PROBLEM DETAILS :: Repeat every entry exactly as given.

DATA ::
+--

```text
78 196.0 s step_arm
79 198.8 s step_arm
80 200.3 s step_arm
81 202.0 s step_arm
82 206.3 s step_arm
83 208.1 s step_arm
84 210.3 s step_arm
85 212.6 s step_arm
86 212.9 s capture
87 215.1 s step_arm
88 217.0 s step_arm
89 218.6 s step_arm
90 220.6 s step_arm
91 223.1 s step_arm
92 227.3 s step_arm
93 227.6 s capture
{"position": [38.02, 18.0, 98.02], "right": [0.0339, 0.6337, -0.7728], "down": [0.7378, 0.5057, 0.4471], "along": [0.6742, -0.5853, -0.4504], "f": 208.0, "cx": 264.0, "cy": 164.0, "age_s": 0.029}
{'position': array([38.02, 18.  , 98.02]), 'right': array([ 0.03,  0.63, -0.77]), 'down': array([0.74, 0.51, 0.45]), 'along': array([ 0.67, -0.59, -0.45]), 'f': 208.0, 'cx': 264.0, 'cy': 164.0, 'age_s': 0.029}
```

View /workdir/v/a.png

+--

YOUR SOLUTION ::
```text
78 196.0 s step_arm
79 198.8 s step_arm
80 200.3 s step_arm
81 202.0 s step_arm
82 206.3 s step_arm
83 208.1 s step_arm
84 210.3 s step_arm
85 212.6 s step_arm
86 212.9 s capture
87 215.1 s step_arm
88 217.0 s step_arm
89 218.6 s step_arm
90 220.6 s step_arm
91 223.1 s step_arm
92 227.3 s step_arm
93 227.6 s capture
{"position": [38.02, 18.0, 98.02], "right": [0.0339, 0.6337, -0.7728], "down": [0.7378, 0.5057, 0.4471], "along": [0.6742, -0.5853, -0.4504], "f": 208.0, "cx": 264.0, "cy": 164.0, "age_s": 0.029}
{'position': array([38.02, 18.  , 98.02]), 'right': array([ 0.03,  0.63, -0.77]), 'down': array([0.74, 0.51, 0.45]), 'along': array([ 0.67, -0.59, -0.45]), 'f': 208.0, 'cx': 264.0, 'cy': 164.0, 'age_s': 0.029}
```

View /workdir/v/a.png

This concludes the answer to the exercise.